Stunning visual confirmation of Albert Einstein’s general theory of relativity has been provided by the Hubble Space Telescope, after astronomers captured the first images of light from an exploding star being distorted by a cluster of galaxies.

The world’s most famous scientist first predicted the effect more than a century ago and now, after 50 years of scanning the skies, it has finally been detected.

The photograph shows the tell-tale signature of four points of light, originating from a single supernova explosion, arranged in an “Einstein cross” around a distant galaxy cluster. The four spots are the result of a hidden mass of dark matter inside the galaxy bending the light from the supernova which is many light years away but falls directly behind it when viewed from Hubble.

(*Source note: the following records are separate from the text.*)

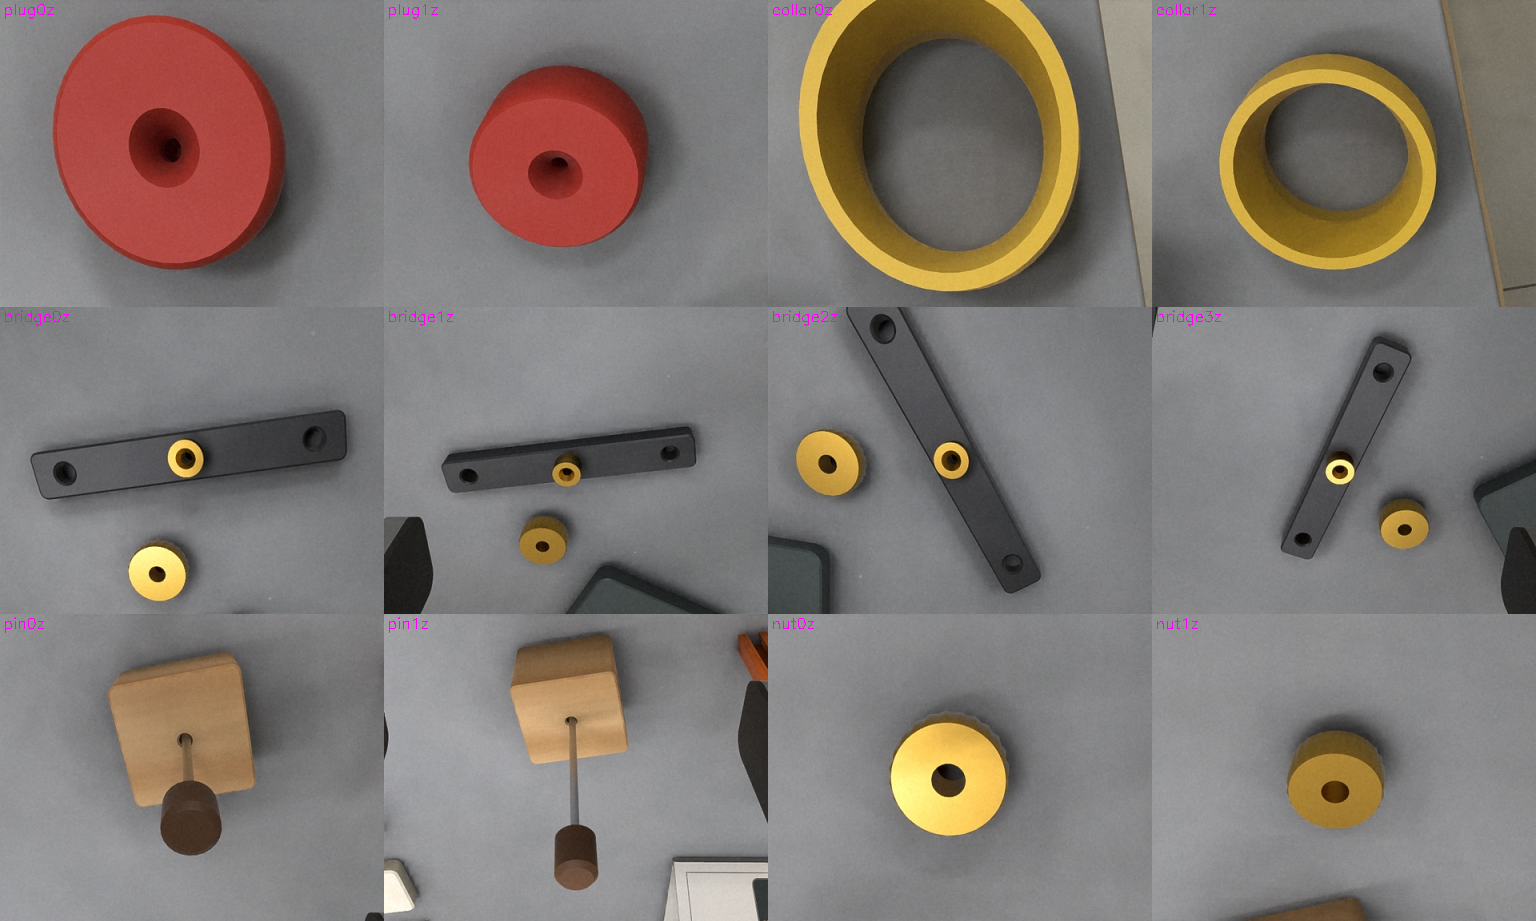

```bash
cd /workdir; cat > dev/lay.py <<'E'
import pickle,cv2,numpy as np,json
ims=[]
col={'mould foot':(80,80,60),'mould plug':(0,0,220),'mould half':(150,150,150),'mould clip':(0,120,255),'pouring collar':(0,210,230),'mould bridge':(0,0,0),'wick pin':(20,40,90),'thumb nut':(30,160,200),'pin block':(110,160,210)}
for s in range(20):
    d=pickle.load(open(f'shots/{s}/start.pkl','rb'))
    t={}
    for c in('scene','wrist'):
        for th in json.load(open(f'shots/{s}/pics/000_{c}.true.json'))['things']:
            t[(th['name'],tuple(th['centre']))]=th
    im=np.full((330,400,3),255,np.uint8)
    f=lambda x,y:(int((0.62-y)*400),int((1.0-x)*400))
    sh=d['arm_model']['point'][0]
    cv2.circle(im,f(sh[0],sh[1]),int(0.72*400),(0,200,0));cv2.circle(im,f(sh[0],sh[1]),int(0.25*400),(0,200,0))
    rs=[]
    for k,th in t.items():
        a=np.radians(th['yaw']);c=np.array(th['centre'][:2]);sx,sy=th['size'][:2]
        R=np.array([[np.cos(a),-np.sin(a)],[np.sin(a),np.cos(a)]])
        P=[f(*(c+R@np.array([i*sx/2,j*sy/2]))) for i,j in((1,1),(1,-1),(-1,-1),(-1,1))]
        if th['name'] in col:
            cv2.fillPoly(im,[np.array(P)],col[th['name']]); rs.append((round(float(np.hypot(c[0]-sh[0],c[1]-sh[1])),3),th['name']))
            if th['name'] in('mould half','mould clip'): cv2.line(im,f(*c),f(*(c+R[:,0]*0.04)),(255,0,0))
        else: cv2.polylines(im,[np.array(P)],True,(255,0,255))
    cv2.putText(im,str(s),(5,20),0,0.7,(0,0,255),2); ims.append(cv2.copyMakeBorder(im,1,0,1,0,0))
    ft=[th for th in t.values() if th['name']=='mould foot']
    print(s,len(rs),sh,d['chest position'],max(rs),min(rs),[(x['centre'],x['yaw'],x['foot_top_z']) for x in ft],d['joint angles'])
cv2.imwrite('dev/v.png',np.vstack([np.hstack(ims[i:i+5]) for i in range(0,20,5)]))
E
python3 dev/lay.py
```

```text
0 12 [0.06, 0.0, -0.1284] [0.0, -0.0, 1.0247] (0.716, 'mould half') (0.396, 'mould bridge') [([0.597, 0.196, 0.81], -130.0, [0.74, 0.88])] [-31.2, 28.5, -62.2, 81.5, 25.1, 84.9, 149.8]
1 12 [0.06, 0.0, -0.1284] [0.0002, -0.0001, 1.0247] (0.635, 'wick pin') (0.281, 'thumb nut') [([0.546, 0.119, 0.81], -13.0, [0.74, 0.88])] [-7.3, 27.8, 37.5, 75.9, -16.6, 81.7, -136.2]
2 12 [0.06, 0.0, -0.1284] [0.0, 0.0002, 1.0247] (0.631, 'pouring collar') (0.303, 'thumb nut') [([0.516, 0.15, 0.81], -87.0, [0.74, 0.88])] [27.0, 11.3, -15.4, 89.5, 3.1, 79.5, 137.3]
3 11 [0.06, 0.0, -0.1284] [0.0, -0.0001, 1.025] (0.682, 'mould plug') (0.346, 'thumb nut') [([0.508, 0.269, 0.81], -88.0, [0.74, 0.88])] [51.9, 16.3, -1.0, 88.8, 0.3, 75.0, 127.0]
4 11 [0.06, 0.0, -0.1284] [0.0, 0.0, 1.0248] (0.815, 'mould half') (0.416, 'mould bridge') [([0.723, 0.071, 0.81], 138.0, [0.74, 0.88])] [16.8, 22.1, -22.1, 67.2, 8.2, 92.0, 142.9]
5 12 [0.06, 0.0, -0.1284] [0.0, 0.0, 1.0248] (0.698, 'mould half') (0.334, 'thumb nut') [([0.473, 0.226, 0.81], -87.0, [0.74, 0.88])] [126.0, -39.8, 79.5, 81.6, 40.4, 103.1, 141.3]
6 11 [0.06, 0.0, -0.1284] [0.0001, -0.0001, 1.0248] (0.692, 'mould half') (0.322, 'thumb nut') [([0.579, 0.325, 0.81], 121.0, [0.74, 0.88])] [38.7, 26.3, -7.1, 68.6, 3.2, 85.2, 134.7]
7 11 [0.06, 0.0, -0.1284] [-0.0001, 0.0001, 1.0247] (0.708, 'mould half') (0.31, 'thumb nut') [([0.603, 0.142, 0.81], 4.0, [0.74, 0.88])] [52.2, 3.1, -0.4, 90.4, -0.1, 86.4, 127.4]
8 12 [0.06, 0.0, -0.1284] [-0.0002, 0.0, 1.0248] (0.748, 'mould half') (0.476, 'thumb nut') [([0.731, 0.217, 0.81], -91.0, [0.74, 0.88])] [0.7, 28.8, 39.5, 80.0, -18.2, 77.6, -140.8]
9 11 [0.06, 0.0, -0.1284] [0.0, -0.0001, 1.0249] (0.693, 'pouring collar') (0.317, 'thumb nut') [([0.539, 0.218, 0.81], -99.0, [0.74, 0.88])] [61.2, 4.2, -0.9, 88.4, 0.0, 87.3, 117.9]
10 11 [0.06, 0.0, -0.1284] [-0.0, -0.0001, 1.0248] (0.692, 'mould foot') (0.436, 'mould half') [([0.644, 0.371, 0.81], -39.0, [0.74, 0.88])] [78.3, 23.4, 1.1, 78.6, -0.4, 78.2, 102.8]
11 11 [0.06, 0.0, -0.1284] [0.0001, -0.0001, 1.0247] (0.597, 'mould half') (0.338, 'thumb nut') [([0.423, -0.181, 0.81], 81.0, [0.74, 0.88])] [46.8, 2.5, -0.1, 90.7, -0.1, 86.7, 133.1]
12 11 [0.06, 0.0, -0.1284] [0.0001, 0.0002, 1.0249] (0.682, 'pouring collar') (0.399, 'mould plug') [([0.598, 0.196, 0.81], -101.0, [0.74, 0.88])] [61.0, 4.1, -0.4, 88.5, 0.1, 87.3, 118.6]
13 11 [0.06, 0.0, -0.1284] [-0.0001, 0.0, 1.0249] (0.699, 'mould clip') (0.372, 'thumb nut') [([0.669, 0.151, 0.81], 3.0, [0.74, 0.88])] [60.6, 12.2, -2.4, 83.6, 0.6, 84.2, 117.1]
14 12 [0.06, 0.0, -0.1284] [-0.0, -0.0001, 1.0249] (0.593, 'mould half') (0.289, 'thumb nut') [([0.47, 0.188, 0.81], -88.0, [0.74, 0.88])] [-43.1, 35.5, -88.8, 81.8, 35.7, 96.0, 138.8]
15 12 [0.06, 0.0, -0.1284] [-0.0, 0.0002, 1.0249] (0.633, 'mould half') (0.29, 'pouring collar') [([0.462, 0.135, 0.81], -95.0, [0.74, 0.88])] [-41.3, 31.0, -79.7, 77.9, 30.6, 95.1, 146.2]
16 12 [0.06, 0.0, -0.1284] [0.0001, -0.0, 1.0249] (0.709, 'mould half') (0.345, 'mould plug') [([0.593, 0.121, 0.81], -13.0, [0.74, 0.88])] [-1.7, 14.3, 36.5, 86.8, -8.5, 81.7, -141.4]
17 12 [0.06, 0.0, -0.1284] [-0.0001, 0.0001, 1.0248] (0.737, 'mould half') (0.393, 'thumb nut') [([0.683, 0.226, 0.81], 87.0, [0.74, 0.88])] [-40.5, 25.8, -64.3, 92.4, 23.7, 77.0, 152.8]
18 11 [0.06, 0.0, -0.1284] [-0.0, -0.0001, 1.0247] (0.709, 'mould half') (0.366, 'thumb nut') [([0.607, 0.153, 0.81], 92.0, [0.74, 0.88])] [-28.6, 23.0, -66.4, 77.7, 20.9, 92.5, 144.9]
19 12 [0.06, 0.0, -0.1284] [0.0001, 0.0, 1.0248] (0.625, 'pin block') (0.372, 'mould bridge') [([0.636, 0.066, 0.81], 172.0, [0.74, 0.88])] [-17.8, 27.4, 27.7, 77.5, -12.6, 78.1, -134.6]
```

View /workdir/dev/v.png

Each of the four points of light take different paths through space and their travel times are affected by the amount of missing matter – the invisible dark matter that makes up most of the Universe – that they have to pass through on their journey, explained Patrick Kelly, of the University of California, Berkeley, who was part of the international team supported by the American and European space agencies, Nasa and ESA.

The supernova’s four points of light forming an ‘Einstein cross

The effect is analogous to several trains leaving the same station at the same time but following different routes, some slower than others, to the same final destination, said Steve Rodney, of the Johns Hopkins University in Baltimore, one of the authors of the study published in the journal Science.

Einstein’s general theory of relativity predicts that dense concentrations of matter in the Universe will exert such a strong gravitational pull on light passing through it that light becomes bent just like a lens in a pair of spectacles.

Although the first gravitational lens was discovered in 1979, and they have subsequently been confirmed in objects such as galaxies and quasars, this is the first time one has been found for the intense light given off by a stellar explosion – in this case a supernova occurring 9.3 billion light years away.

Astronomers working on images collected by Hubble first saw four points of light arranged in a cross around a galaxy cluster 5 billion light years away on 11 November last year, and have since analysed the images with other ground-based telescopes on earth. The four supernova images captured by the Hubble appeared within a few days or weeks of one another. “It really threw me for a loop when I spotted the four images surrounding the galaxy – it was a complete surprise,” said Dr Kelly.

“Basically, we get to see the supernova four times and measure the time delays between its arrival in the different images, hopefully learning something about the supernova and the kind of star it exploded from, as well as about the gravitational lenses,” he said.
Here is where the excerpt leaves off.